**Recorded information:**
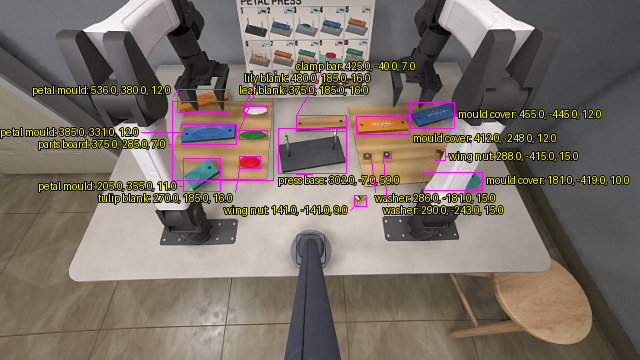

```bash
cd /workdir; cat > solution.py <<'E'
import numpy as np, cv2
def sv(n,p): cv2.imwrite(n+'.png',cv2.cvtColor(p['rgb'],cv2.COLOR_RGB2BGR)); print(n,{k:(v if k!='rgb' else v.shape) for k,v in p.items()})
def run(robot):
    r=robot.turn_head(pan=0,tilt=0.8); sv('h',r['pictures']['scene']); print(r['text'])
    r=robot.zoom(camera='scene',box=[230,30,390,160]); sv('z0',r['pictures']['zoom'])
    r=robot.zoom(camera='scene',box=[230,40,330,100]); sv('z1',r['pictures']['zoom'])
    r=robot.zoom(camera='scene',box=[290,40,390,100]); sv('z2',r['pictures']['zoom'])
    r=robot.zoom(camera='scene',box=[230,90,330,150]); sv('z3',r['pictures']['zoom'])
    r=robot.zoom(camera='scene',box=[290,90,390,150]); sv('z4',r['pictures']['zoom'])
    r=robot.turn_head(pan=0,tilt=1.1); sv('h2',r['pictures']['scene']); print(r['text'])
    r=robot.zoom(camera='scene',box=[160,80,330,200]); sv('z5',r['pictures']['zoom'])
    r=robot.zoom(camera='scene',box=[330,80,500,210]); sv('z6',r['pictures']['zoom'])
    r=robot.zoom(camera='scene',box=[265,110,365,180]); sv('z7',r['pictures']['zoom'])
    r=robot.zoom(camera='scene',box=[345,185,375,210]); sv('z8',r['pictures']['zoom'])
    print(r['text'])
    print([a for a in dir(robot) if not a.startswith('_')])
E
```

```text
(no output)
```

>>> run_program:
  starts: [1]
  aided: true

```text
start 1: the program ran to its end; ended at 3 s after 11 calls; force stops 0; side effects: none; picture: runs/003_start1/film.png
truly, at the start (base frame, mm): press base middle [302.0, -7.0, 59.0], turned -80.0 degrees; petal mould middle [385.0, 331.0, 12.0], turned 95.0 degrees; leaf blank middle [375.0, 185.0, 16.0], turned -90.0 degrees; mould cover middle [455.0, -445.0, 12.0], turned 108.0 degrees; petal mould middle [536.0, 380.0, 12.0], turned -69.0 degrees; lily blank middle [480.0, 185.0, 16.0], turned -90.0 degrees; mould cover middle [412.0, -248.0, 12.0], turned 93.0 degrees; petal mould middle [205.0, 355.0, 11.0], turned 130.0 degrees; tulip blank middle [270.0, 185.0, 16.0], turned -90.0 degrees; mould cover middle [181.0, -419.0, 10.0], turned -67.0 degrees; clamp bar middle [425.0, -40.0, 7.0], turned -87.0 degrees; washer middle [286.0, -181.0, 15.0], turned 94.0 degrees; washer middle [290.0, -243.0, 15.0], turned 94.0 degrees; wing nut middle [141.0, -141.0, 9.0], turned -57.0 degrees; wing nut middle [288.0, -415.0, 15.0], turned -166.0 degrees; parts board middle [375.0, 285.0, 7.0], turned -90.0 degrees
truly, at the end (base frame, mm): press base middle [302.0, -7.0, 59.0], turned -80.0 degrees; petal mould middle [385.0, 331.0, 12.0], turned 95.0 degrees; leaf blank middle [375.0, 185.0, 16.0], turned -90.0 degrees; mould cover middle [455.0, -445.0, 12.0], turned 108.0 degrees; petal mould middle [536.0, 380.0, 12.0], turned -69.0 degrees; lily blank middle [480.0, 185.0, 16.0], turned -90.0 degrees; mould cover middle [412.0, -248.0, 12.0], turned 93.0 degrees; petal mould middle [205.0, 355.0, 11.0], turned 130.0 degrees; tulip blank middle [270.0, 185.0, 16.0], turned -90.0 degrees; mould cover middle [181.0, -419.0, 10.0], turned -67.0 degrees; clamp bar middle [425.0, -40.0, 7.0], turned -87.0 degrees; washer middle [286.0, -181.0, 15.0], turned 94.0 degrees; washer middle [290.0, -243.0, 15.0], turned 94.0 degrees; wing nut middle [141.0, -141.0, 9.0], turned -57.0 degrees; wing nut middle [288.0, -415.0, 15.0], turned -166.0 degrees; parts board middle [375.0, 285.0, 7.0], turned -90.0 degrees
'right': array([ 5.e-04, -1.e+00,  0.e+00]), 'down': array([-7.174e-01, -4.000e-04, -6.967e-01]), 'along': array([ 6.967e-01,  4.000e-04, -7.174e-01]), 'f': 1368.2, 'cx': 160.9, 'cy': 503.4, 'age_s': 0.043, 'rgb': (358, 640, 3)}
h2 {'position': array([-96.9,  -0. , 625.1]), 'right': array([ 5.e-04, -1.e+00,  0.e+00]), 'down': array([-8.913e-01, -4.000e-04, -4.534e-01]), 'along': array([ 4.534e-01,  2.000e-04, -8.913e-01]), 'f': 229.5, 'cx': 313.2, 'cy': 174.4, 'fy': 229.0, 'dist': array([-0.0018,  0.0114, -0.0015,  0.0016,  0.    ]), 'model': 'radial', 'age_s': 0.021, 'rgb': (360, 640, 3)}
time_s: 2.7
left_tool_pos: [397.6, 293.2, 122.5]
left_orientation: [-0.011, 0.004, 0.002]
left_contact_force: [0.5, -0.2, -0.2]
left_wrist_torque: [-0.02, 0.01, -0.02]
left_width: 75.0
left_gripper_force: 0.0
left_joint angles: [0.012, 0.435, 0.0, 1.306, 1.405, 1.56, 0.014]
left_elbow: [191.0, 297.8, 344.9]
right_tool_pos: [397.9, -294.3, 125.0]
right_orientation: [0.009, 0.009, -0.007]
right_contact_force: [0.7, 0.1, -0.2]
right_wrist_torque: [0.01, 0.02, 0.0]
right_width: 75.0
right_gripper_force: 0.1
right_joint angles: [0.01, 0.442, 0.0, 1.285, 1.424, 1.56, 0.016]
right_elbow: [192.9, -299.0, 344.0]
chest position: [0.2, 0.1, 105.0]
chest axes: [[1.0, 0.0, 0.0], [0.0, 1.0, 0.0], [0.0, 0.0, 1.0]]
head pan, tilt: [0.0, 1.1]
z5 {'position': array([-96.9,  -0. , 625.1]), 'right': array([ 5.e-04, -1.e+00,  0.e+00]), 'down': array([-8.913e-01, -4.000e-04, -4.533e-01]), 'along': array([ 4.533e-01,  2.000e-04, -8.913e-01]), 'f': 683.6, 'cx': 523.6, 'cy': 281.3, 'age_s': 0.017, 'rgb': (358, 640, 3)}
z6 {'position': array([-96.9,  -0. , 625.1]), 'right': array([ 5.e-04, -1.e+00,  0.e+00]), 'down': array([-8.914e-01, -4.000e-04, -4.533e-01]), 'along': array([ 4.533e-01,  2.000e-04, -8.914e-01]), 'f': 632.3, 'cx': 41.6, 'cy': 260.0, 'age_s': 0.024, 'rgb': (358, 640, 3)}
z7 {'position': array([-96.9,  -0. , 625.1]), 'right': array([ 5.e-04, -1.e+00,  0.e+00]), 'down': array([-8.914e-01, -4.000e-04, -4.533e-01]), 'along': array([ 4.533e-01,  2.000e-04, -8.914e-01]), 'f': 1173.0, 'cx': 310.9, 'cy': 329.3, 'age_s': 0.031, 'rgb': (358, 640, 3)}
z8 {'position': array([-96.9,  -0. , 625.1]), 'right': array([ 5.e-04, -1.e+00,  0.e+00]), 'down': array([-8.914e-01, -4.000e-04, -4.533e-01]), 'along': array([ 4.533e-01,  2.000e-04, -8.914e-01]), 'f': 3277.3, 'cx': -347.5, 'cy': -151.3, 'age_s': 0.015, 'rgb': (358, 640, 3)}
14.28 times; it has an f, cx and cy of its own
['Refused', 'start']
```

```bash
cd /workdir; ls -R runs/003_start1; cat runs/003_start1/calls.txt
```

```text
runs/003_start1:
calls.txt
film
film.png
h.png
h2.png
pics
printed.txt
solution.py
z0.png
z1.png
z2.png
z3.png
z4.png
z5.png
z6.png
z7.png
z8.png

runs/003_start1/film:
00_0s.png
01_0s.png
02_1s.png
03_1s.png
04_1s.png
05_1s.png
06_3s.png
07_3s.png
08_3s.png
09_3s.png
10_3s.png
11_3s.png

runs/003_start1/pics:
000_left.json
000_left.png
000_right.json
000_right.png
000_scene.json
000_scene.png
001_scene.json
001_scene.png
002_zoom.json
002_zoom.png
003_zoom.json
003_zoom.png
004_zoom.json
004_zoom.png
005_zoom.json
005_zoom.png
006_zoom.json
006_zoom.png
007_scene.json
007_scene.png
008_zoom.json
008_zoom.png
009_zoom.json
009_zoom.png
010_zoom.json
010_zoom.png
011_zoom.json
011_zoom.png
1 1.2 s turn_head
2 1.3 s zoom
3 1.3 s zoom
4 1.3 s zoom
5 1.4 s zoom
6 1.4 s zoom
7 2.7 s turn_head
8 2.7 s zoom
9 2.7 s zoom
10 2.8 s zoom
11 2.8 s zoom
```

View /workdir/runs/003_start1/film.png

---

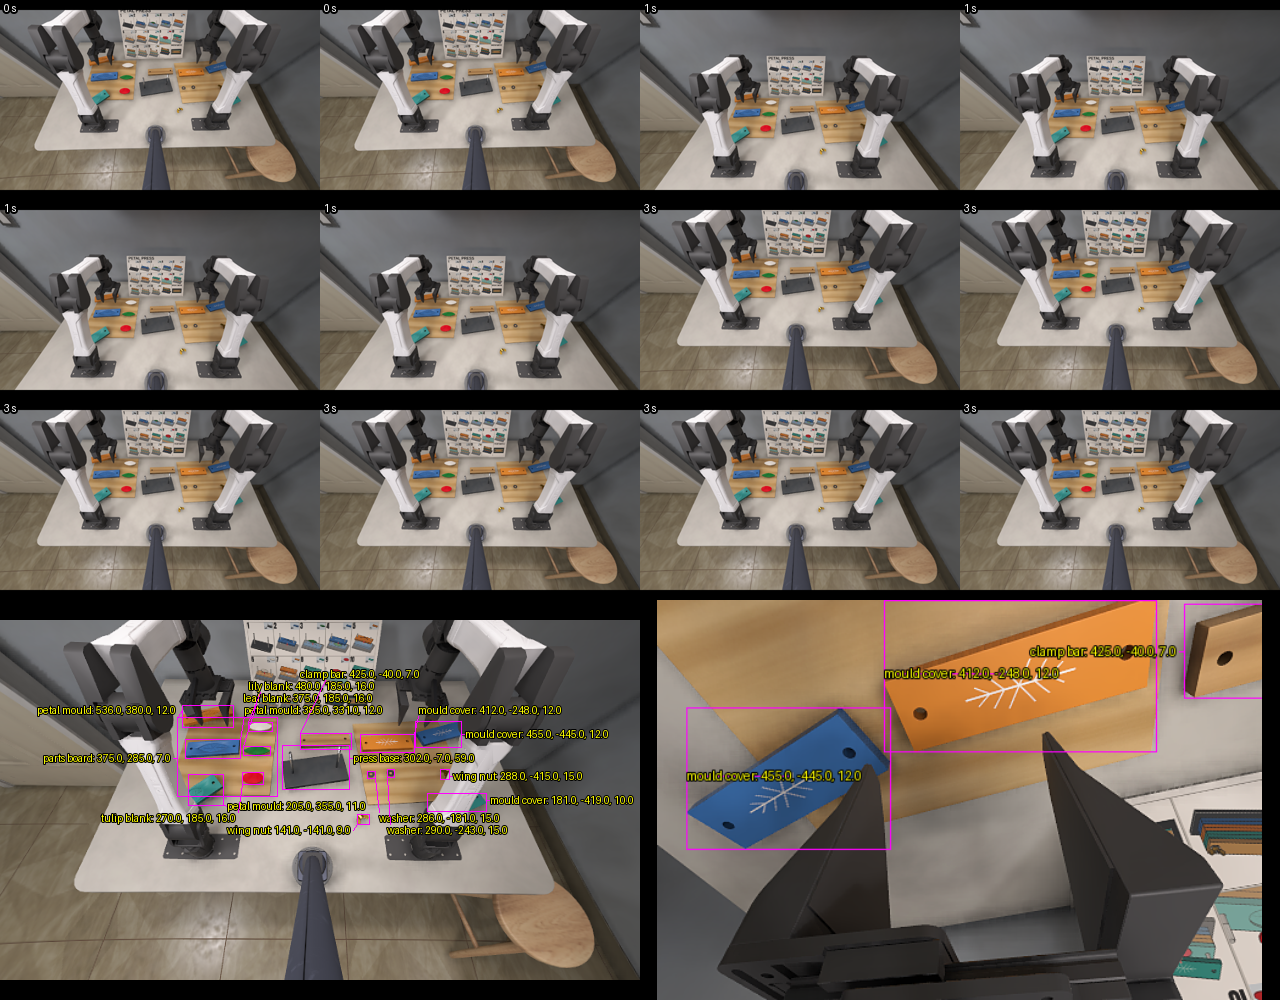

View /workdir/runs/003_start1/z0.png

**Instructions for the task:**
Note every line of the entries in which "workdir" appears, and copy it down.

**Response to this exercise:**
cd /workdir; cat > solution.py <<'E'
cd /workdir; ls -R runs/003_start1; cat runs/003_start1/calls.txt
View /workdir/runs/003_start1/film.png
View /workdir/runs/003_start1/z0.png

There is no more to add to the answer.